仙鶴振翅,數息百米。
那震陽飛峰乃在萬丈之上,雙翼拍動,去勢極快。
對於如何去往那飛峰道城,少年已然是輕車熟路,根本未有半分新奇感。加之心中有事自然是閉目養神,神念飛轉。
小玉,拋卻了少女的嬌羞,死死地攥住少年的胳膊,好似唯恐他會再度離開遠去。
起先,少年還稍加**數下胳膊,卻發現隻是徒勞,幹脆也就不再費力費神,任由女孩將他死死拽住,闔目而坐,思緒萬千。

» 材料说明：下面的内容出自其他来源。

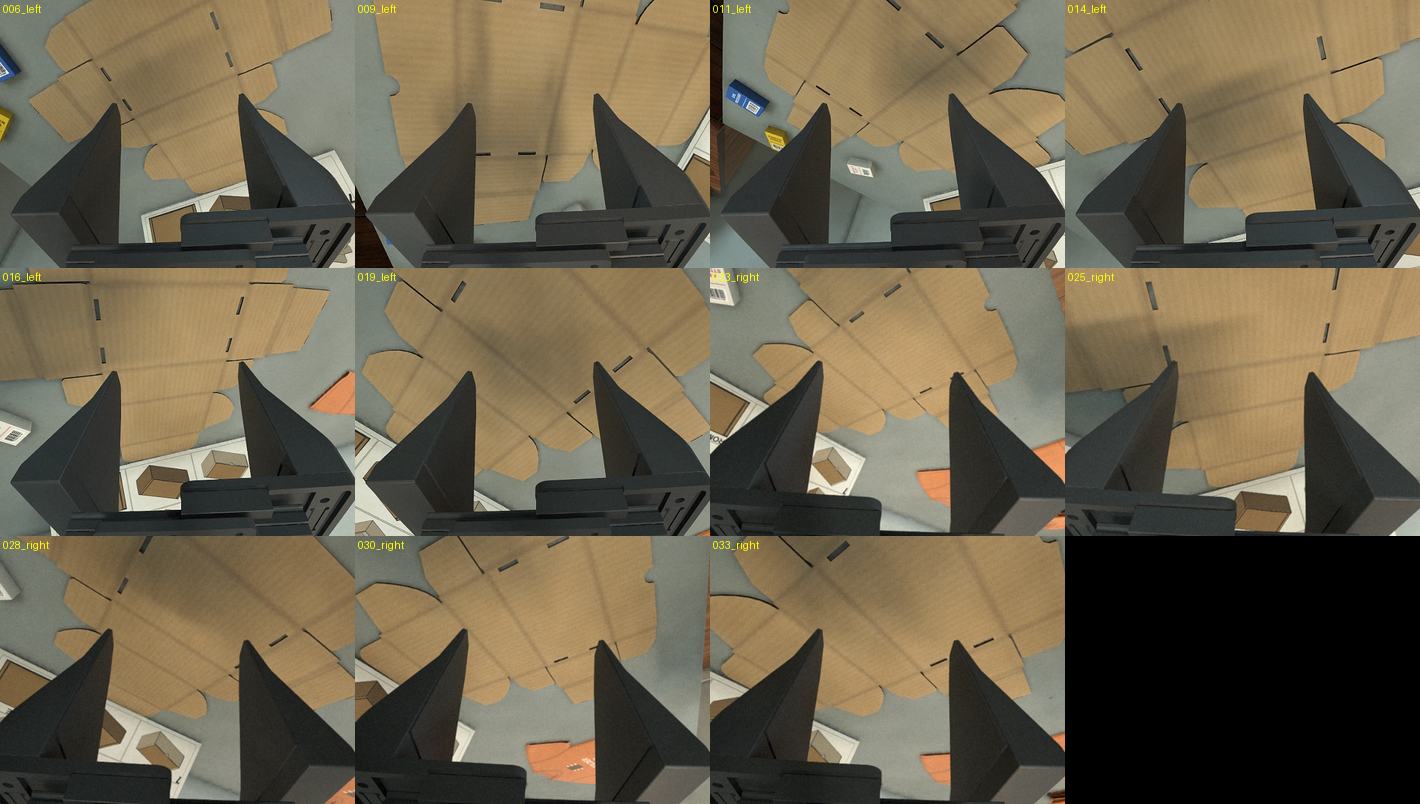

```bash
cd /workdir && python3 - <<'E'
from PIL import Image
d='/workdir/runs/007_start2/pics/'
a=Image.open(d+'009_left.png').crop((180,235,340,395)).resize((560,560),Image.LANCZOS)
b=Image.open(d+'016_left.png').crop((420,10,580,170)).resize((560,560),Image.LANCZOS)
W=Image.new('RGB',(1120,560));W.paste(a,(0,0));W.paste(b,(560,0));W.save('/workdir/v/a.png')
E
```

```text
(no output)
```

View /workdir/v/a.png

雙翅撲打空氣的聲音逐漸輕了下去,少年睜開眼,入目的卻是個熟悉而又陌生的世界。
震陽峰上,那初次所見的光罩已然消失,稀薄的空氣令人有呼吸不暢的感覺。
頭頂,並無雲霞遮擋,烈日垂直灑下,刺在人的肌膚上,火辣辣地生疼。
屹立在道城正中央的,是記憶中不過三層樓高的議事大廳,隻是它如今的模樣顯得格外奇怪,雖說被修葺一新,可好似根碩大的,被拉長斜插在大地上的近十丈高棍,在烈日的暴曬下竟閃爍出金屬的光澤,若非那長柱的底端門戶上所懸掛的議事廳牌匾,少年險些以為是根天然形成的巨大怪異的石柱。
數十根小了三分之二的石柱,繞著中央那根巨大石柱形成個半圓,顯得極為奇特。
周遭,乃是幾乎被夷為平地的曠地。
遍地的瓦礫石子,被間或吹過的狂風卷得是東奔西跑。
“這是新玄陽宗?”
少年目撐著手,擋在額頭上,遮住刺目的陽光,滿臉的詫異。
“這地方,倒是有些像我們聖教。”
一路無言的妖族,瞥了眼少年,恰到好處地插了句話。
他幾乎可以肯定,眼前這怪異的建築群,絕對是出於魔門妖族之手,隻是此地乃是少年的宗門所在,他多有考量,便換了副不甚確定的口吻言語。
嗯?
少年瞥了眼那妖族,自打從淩雲飛舟上下來,他便未曾認真地瞧過這妖族。
倒非他有意輕視,實則是一路過來要麽風塵樸樸,要麽心中有事,倒是沒能正兒八經地打量過這妖族。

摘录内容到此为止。